論文の概要: Factorized linear discriminant analysis and its application in
computational biology
- arxiv url: http://arxiv.org/abs/2010.02171v4
- Date: Sat, 27 Mar 2021 05:53:43 GMT
- ステータス: 処理完了
- システム内更新日: 2022-10-10 22:25:01.759814
- Title: Factorized linear discriminant analysis and its application in
computational biology
- Title(参考訳): 因子化線形判別分析と計算生物学への応用
- Authors: Mu Qiao, Markus Meister
- Abstract要約: 計算生物学における根本的な問題は、高次元の遺伝子発現データの適切な表現を見つけることである。
本稿では,この問題に対処する線形次元減少法を提案する。
FLDAからの表現は、表現型の特徴と整合したデータ中の構造を捉え、各表現型に対して重要な遺伝子を明らかにした。
- 参考スコア(独自算出の注目度): 4.931378519409227
- License: http://arxiv.org/licenses/nonexclusive-distrib/1.0/
- Abstract: A fundamental problem in computational biology is to find a suitable
representation of the high-dimensional gene expression data that is consistent
with the structural and functional properties of cell types, collectively
called their phenotypes. This representation is often sought from a linear
transformation of the original data, for the reasons of model interpretability
and computational simplicity. Here we propose a novel method of linear
dimensionality reduction to address this problem. This method, which we call
factorized linear discriminant analysis (FLDA), seeks a linear transformation
of gene expressions that varies highly with only one phenotypic feature and
minimally with others. We further leverage our approach with a sparsity-based
regularization algorithm, which selects a few genes important to a specific
phenotypic feature or feature combination.
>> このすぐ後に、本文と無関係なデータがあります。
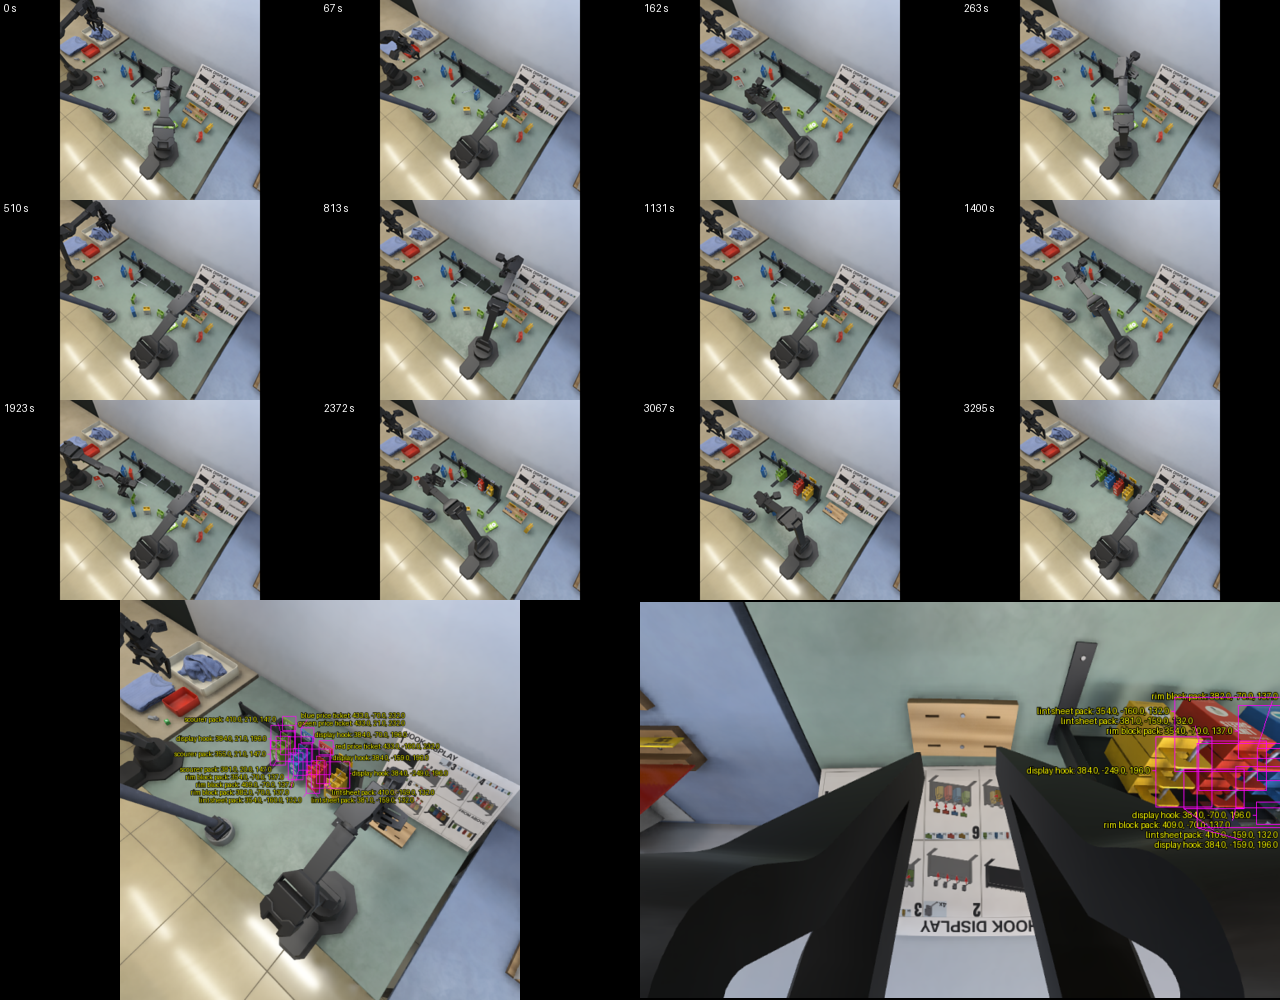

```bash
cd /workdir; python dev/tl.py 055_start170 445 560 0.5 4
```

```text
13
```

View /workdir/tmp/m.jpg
We illustrated this approach by
applying it to a single-cell transcriptome dataset of Drosophila T4/T5 neurons.
A representation from FLDA captured structures in the data aligned with
phenotypic features and revealed critical genes for each phenotype.
- Abstract(参考訳): 計算生物学における根本的な問題は、細胞タイプの構造的および機能的特性と整合する高次元遺伝子発現データの適切な表現を見つけることである。
この表現は、モデル解釈可能性と計算の単純さの理由から、元のデータの線形変換からしばしば求められている。
本稿では,この問題に対処する線形次元減少法を提案する。
因子化線形判別分析 (FLDA) と呼ばれるこの手法は,1つの表現型の特徴のみを伴い,他と最小限に変化する遺伝子表現の線形変換を求める。
我々はさらに,特定の表現型特徴量や特徴の組み合わせに重要な遺伝子をいくつか選択するスパルシリティに基づく正規化アルゴリズムを用いて,このアプローチをさらに活用する。
このアプローチをショウジョウバエt4/t5ニューロンの単細胞転写産物データセットに適用した。
FLDAからの表現は、表現型の特徴と整合したデータの構造を捉え、各表現型に対して重要な遺伝子を明らかにした。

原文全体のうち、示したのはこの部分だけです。